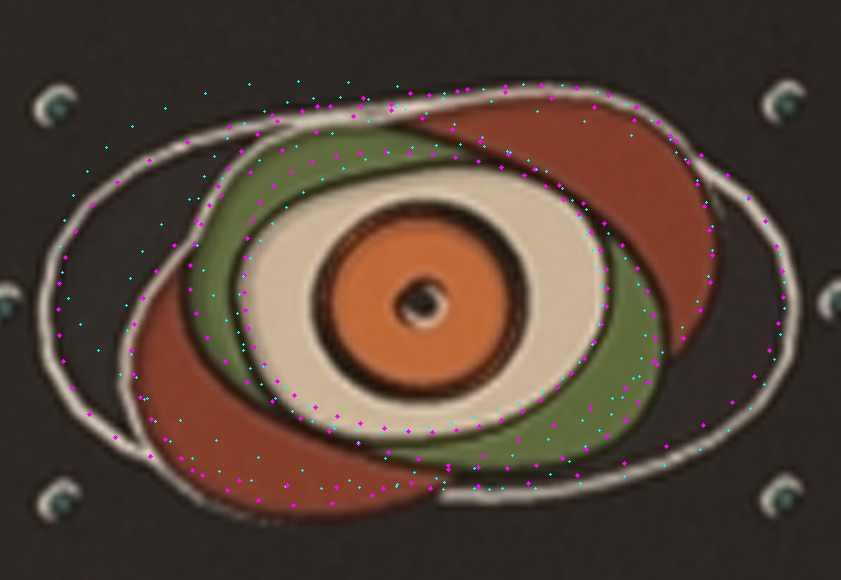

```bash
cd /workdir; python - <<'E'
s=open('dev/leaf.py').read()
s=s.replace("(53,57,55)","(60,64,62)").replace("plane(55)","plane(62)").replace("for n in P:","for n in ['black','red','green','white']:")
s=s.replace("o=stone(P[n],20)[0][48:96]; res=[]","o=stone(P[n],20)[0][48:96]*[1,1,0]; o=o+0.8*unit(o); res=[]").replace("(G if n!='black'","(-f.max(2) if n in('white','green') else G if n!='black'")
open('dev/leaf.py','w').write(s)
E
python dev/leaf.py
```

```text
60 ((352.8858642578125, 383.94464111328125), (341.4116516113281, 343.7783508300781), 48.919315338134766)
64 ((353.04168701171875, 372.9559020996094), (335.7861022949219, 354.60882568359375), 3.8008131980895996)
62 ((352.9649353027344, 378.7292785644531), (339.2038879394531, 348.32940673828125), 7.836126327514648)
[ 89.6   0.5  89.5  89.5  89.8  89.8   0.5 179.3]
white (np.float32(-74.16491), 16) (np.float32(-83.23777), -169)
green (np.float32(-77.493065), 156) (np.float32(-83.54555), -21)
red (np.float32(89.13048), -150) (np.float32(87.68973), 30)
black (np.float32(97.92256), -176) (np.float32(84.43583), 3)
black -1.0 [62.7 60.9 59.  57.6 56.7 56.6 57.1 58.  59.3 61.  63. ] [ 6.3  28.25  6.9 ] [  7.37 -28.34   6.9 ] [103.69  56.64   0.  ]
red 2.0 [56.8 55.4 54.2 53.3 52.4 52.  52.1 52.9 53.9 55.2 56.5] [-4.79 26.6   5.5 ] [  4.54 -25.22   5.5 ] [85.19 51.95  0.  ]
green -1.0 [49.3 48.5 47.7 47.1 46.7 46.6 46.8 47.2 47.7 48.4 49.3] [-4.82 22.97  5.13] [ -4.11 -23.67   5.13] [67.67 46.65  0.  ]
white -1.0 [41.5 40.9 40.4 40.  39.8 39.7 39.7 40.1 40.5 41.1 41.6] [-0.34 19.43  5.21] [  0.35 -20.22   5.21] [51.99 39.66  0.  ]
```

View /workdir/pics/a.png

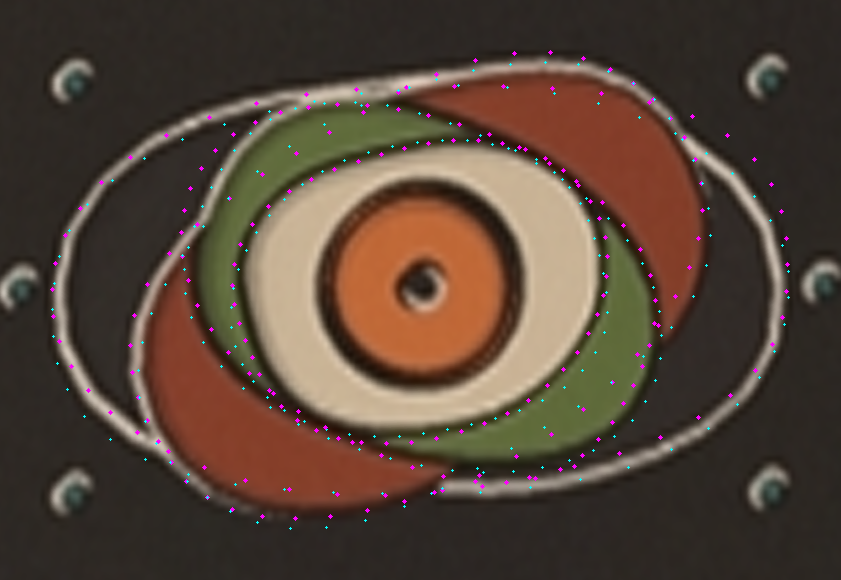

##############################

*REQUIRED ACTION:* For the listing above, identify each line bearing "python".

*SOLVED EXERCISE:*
cd /workdir; python - <<'E'
python dev/leaf.py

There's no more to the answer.